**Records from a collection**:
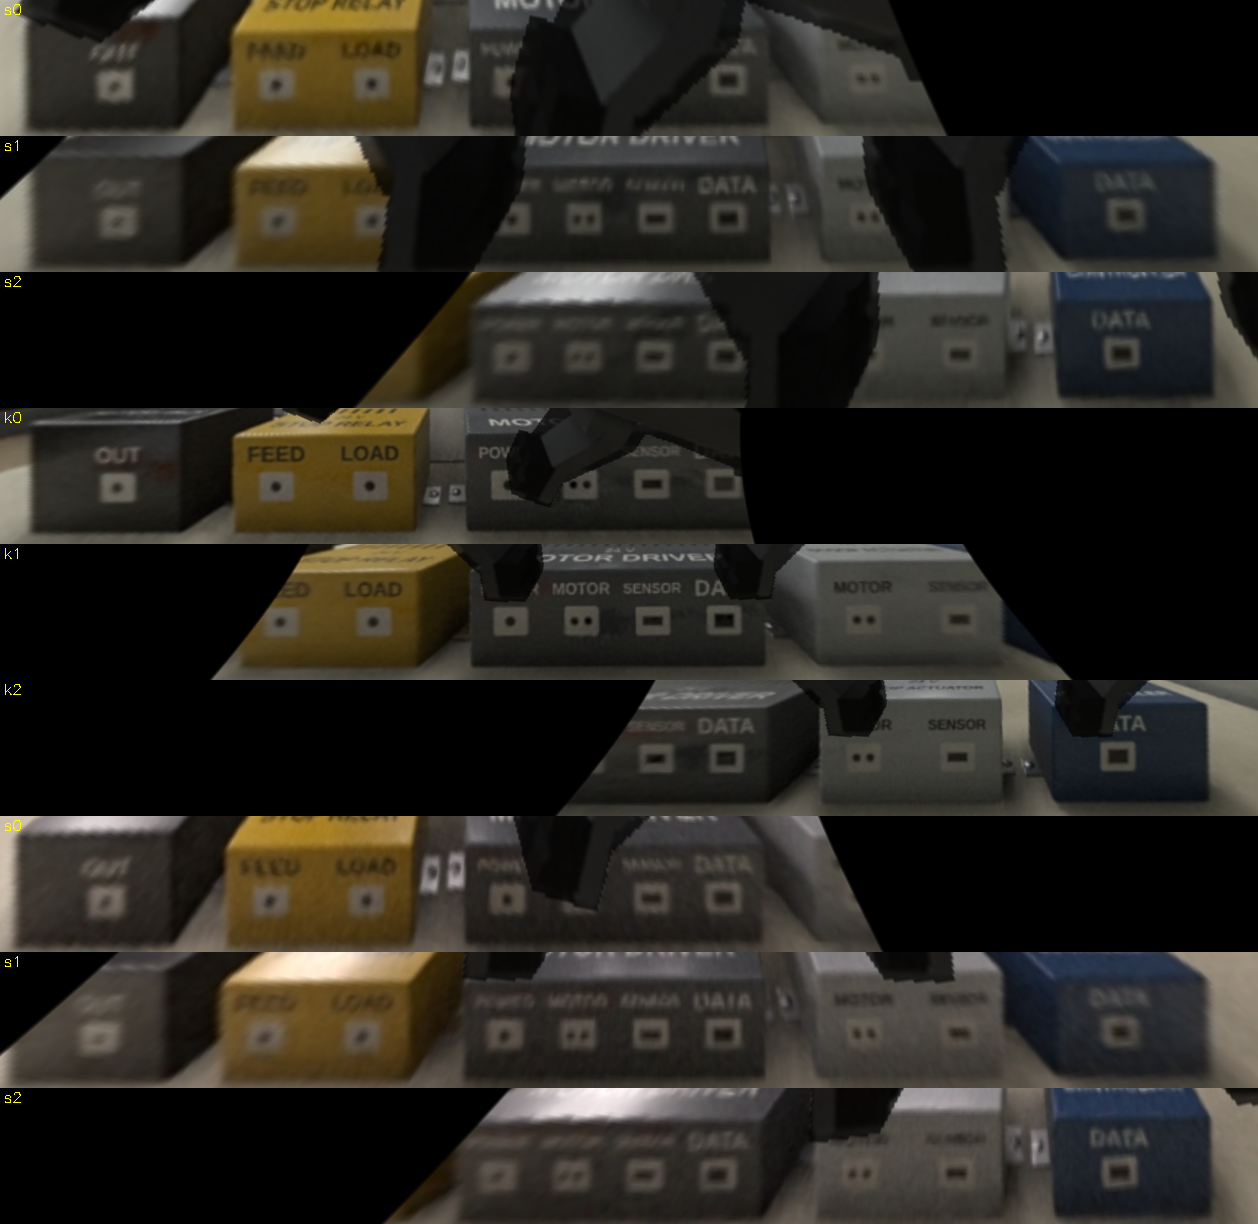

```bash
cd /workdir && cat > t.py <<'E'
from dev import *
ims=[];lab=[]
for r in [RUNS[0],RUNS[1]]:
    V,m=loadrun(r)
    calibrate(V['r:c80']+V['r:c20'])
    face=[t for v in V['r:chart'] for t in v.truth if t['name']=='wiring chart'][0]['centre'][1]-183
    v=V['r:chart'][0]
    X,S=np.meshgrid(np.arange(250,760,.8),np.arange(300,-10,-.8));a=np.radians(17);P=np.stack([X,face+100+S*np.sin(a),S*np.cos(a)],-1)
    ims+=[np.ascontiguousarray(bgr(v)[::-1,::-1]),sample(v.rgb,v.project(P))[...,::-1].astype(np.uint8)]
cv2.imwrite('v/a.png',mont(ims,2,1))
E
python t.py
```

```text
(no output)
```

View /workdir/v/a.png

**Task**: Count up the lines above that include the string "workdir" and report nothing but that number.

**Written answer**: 2